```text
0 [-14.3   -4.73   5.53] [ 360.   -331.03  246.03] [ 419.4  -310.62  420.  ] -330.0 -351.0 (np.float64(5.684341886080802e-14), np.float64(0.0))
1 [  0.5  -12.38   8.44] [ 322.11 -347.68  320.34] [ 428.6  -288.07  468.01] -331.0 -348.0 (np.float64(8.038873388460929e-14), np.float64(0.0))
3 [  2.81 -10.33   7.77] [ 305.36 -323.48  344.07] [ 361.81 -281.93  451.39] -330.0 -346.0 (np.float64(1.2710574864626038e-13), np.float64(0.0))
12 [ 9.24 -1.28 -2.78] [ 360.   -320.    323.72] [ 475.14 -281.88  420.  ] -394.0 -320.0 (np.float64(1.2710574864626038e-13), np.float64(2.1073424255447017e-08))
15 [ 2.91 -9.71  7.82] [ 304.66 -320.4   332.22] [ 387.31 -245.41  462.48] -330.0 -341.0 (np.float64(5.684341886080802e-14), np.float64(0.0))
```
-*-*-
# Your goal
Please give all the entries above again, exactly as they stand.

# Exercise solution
```text
0 [-14.3   -4.73   5.53] [ 360.   -331.03  246.03] [ 419.4  -310.62  420.  ] -330.0 -351.0 (np.float64(5.684341886080802e-14), np.float64(0.0))
1 [  0.5  -12.38   8.44] [ 322.11 -347.68  320.34] [ 428.6  -288.07  468.01] -331.0 -348.0 (np.float64(8.038873388460929e-14), np.float64(0.0))
3 [  2.81 -10.33   7.77] [ 305.36 -323.48  344.07] [ 361.81 -281.93  451.39] -330.0 -346.0 (np.float64(1.2710574864626038e-13), np.float64(0.0))
12 [ 9.24 -1.28 -2.78] [ 360.   -320.    323.72] [ 475.14 -281.88  420.  ] -394.0 -320.0 (np.float64(1.2710574864626038e-13), np.float64(2.1073424255447017e-08))
15 [ 2.91 -9.71  7.82] [ 304.66 -320.4   332.22] [ 387.31 -245.41  462.48] -330.0 -341.0 (np.float64(5.684341886080802e-14), np.float64(0.0))
```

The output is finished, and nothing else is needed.